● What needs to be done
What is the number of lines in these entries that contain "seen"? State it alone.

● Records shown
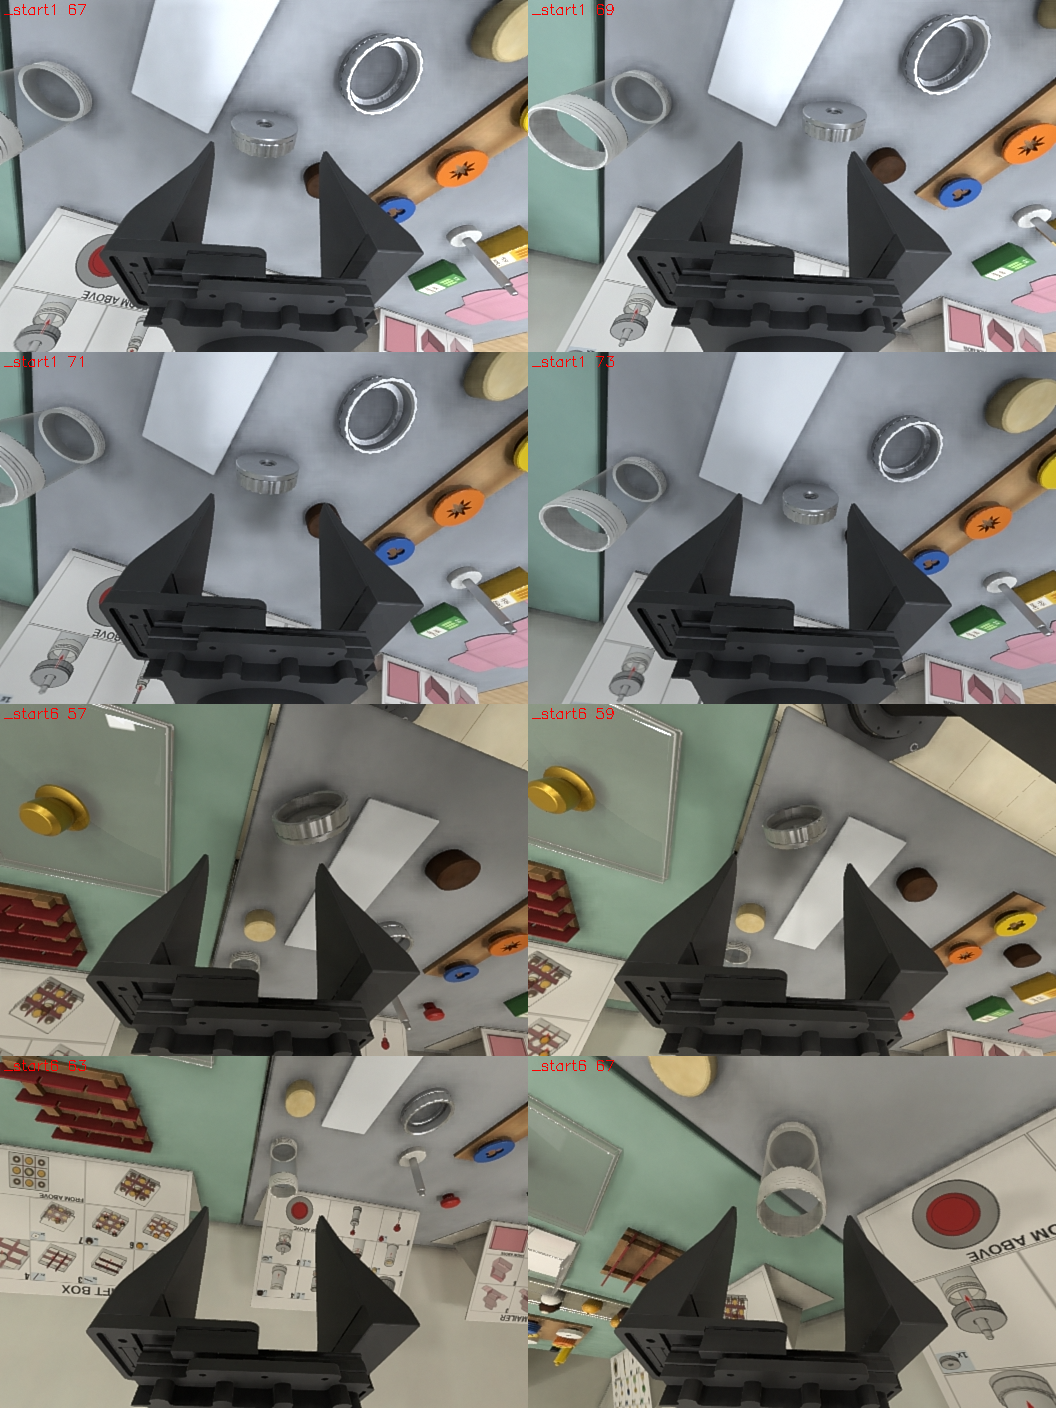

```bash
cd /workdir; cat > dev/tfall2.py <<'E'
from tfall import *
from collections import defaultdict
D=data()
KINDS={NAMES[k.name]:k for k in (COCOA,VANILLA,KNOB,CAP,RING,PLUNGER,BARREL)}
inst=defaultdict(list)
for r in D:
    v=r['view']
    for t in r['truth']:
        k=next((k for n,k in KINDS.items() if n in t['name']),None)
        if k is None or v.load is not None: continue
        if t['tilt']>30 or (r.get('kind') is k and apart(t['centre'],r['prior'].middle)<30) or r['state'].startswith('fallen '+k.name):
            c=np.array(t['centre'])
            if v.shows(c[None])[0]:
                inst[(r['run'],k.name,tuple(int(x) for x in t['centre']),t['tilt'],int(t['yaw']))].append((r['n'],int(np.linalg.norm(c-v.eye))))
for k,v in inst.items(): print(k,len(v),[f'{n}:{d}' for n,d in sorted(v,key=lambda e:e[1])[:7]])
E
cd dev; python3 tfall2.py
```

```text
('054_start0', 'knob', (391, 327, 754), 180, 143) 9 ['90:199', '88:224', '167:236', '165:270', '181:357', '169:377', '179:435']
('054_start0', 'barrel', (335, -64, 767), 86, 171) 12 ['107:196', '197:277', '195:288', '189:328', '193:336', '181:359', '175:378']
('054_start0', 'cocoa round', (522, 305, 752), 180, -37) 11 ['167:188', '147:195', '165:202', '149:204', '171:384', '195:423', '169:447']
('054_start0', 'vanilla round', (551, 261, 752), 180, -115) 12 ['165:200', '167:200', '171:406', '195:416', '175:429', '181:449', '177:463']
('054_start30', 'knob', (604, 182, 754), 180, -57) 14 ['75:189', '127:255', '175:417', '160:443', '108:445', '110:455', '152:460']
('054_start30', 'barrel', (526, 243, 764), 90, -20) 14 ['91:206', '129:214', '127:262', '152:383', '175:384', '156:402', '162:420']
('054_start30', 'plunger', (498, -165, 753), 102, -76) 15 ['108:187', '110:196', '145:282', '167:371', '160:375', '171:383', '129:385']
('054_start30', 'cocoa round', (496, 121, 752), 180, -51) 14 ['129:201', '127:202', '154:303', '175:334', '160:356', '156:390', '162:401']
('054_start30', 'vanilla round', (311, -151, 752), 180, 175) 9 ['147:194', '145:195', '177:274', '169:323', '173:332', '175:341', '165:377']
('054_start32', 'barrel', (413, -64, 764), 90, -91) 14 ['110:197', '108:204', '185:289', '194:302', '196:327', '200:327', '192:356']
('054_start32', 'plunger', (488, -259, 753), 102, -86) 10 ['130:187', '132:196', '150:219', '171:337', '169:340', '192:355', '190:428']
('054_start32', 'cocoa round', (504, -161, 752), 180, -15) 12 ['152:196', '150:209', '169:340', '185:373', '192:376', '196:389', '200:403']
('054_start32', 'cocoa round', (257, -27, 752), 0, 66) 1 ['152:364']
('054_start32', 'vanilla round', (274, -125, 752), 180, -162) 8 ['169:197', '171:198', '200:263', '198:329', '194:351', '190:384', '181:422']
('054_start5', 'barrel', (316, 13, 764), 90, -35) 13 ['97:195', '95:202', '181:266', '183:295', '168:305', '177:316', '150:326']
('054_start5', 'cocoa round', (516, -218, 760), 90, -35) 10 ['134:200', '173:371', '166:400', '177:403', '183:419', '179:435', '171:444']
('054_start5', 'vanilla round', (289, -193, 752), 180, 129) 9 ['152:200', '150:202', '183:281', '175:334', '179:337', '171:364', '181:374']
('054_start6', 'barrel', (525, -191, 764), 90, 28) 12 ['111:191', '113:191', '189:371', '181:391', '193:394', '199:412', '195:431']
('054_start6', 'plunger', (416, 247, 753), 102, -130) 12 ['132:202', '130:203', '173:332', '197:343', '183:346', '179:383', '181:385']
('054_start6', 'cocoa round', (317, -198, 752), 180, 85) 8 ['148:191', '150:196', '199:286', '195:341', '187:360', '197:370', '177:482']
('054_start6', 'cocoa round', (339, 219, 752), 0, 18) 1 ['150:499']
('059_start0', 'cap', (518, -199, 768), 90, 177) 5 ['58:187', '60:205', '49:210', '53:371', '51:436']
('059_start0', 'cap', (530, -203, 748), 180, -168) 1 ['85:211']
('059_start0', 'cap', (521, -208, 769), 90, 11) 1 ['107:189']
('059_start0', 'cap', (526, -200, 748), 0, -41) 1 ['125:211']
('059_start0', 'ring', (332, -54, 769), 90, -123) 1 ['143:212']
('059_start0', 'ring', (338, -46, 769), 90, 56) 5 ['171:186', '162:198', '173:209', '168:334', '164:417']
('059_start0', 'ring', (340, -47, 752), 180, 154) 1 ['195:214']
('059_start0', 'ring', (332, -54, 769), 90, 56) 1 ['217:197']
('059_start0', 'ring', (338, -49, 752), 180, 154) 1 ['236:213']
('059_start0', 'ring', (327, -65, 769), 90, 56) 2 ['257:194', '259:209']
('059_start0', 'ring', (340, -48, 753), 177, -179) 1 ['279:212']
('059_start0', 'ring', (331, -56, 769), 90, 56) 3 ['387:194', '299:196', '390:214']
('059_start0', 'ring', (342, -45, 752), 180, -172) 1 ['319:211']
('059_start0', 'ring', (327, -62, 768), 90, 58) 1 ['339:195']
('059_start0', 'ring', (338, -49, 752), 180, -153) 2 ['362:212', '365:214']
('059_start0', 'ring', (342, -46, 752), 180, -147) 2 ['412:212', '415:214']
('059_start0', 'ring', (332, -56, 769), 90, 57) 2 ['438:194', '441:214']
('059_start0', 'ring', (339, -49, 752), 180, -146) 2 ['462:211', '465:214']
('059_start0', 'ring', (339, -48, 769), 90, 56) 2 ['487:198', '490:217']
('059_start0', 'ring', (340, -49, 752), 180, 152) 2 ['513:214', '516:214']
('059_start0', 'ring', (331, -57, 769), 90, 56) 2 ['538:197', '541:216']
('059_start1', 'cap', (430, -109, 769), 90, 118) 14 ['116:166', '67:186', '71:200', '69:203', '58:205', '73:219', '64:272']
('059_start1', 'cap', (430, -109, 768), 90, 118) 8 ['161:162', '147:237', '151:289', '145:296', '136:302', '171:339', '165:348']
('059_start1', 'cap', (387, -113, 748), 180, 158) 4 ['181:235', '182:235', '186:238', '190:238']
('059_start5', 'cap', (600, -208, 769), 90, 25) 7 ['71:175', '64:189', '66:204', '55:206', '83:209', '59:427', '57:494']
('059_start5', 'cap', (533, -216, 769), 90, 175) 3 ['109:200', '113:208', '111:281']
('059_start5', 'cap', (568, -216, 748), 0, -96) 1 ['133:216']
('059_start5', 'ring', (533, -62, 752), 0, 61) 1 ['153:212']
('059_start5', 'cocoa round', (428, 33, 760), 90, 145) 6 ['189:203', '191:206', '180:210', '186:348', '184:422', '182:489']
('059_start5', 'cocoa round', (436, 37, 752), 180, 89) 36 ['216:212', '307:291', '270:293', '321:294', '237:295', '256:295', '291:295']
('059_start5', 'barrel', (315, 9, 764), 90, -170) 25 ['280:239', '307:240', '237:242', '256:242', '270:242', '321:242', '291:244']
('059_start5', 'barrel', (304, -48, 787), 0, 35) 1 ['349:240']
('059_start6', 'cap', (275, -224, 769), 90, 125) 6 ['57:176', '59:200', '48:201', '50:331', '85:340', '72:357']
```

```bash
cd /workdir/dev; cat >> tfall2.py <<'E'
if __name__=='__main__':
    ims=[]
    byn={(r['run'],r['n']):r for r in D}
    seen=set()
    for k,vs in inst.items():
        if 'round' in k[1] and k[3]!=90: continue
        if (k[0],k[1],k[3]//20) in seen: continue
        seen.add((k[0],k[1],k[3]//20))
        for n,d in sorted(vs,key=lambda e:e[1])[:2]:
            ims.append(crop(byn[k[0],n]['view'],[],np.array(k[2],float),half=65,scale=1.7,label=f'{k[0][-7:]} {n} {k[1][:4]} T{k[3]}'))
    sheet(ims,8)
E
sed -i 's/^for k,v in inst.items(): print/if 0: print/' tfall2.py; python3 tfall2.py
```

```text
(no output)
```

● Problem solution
3